General characteristics
- Type: 24-gun Sixth Rate
- Tons burthen: 273+26⁄94 bm
- Length: 94 ft 0 in (28.7 m) gundeck; 76 ft 0 in (23.2 m) keel for tonnage;
- Beam: 26 ft 0 in (7.9 m) for tonnage
- Depth of hold: 11 ft 6 in (3.5 m)
- Sail plan: ship-rigged
- Armament: 20 × 6-pdr 19 cwt guns on wooden trucks (UD); 4 × 4-pdr 12 cwt guns on wooden trucks (QD);

General characteristics as rebuilt 1727
- Type: 20-gun Sixth Rate
- Tons burthen: 376+85⁄94 bm
- Length: 106 ft 0 in (32.3 m) gundeck; 87 ft 9 in (26.7 m) keel for tonnage;
- Beam: 28 ft 5 in (8.7 m) for tonnage
- Depth of hold: 9 ft 2 in (2.8 m)
- Sail plan: ship-rigged
- Armament: 20 × 6-pdr 19 cwt guns on wooden trucks (UD)

= HMS Rose (1712) =

HMS Rose was a 24-gun sixth-rate frigate of the Royal Navy. After commissioning she spent her career in Home waters and North America on trade protection duties. She was rebuilt at Woolwich between 1722 and 1724. After her rebuild she served in Home Waters, North America, West Indies and the Mediterranean on trade protection. She was sold in 1744. Rose was the eleventh vessel so named, the first being a 'King's ship' 1222.

==Construction==
She was ordered on 29 September 1711 from Chatham Dockyard to be built under the guidance of Benjamin Rosewell, Master Shipwright of Woolwich. She was launched on 25 April 1712. She was completed on 16 May 1712.

==Commissioned service==
She was commissioned in 1712 under the command of Commander Trywit Cyley, RN (promoted to Captain January 1713) for service in the North Sea, then to New England 1715 thru 1716. She returned in 1718 for a small repair at Deptford from February to March 1718 at a cost of £1,648.9.0d. Upon completion she was commissioned under Captain Thomas Whitney, RN for service in the Leeward Islands. She returned Home and was surveyed at Deptford in 1722. She was removed to Woolwich on 10 November 1722.

==Rebuild at Woolwich 1722 - 1724==
She was dismantled at Woolwich in preparation for rebuilding as a 374 tom 20-gun sixth rate under the guidance of John Hayward, Master Shipwright of Woolwich.

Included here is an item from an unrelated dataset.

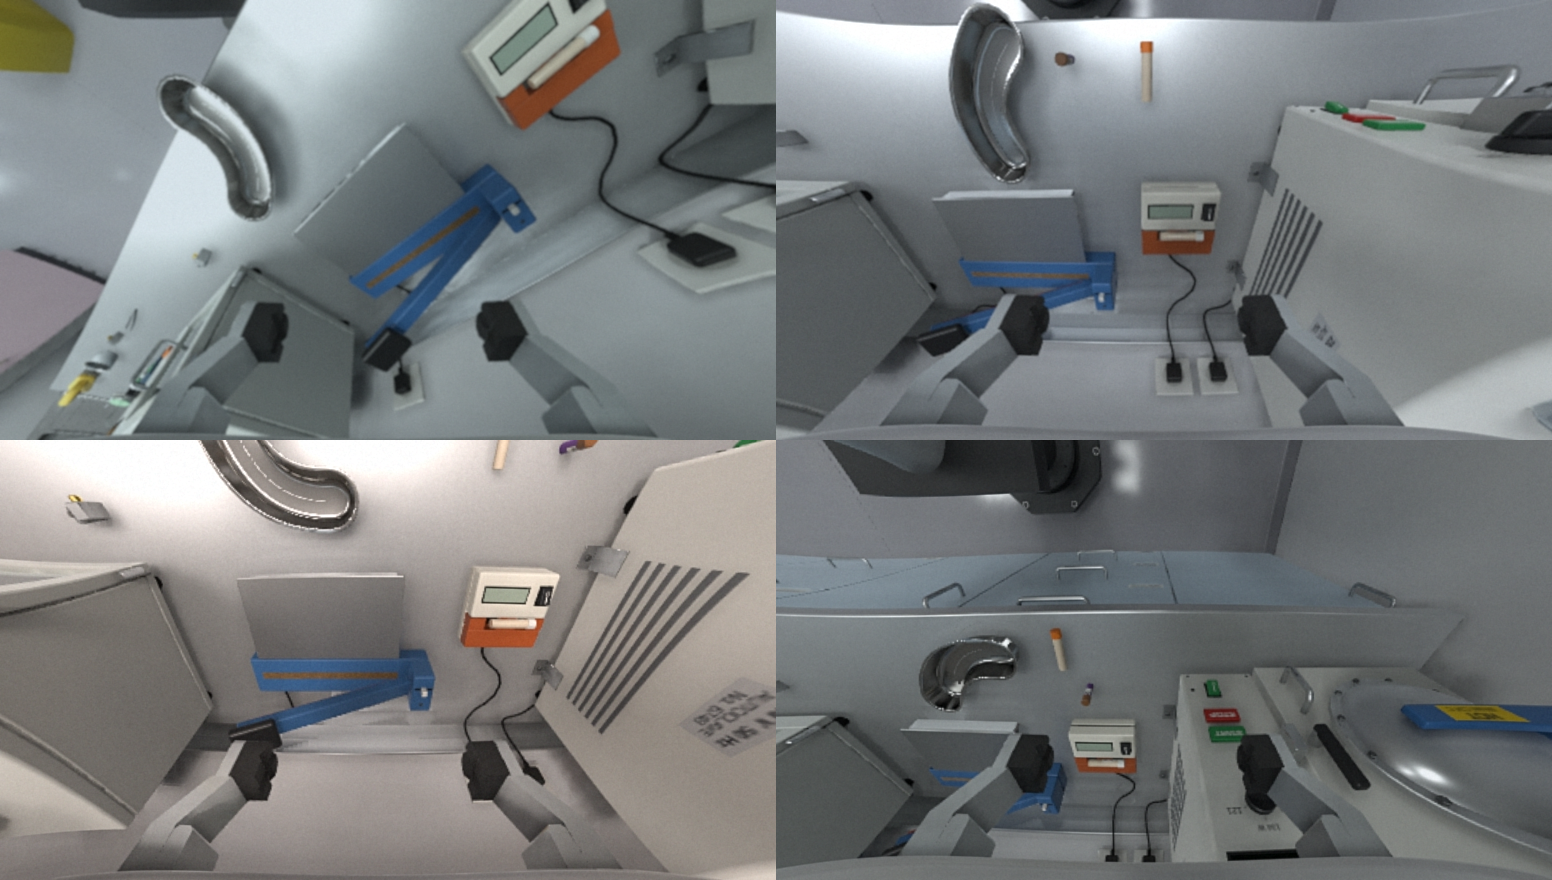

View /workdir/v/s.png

She was launched on 8 September 1724. The dimensions after rebuild were gundeck 106 ft 0 in with a keel length of 87 ft 9 in for tonnage calculation. The breadth would be 28 ft 5 in with a depth of hold of 9 ft 2 in. The tonnage calculation would be 37685/94 tons. The gun armament as established in 1713 would be twenty 6-pounder 19 hundredweight (cwt) guns mounted on wooden trucks. She was completed for sea on 23 May 1725.

==Commissioned Service after Rebuild==
She was commissioned in 1725 under the command of Captain Mungo Herdman, RN for service off the Scottish coast. Captain Herdman died on 8 March 1728. Captain John Weller, RN took over in March 1727 for service in the English Channel. She sailed to Newfoundland in 1729 then moved on to the Mediterranean in 1730. She returned home paying off on 27 December 1731. She underwent a small repair and fitted for foreign service at Portsmouth for £1,023.6.8d from January to May 1732. She was recommissioned in 1732 under Captain Charles Cotterell, RN for service in the English Channel. In January 1733 she came under Captain Charles Wyndham, RN for the Barbary Coast. She went to South Carolina from 1735 thru 1738. She returned home to pay off on 15 December 1738. She was reclassified as a hulk by Admiralty Order (AO) 4 October 1739.

==Disposition==
HMS Rose was sold by Admiralty Order (AO) 23 May 1744 for £150 on 5 June 1744.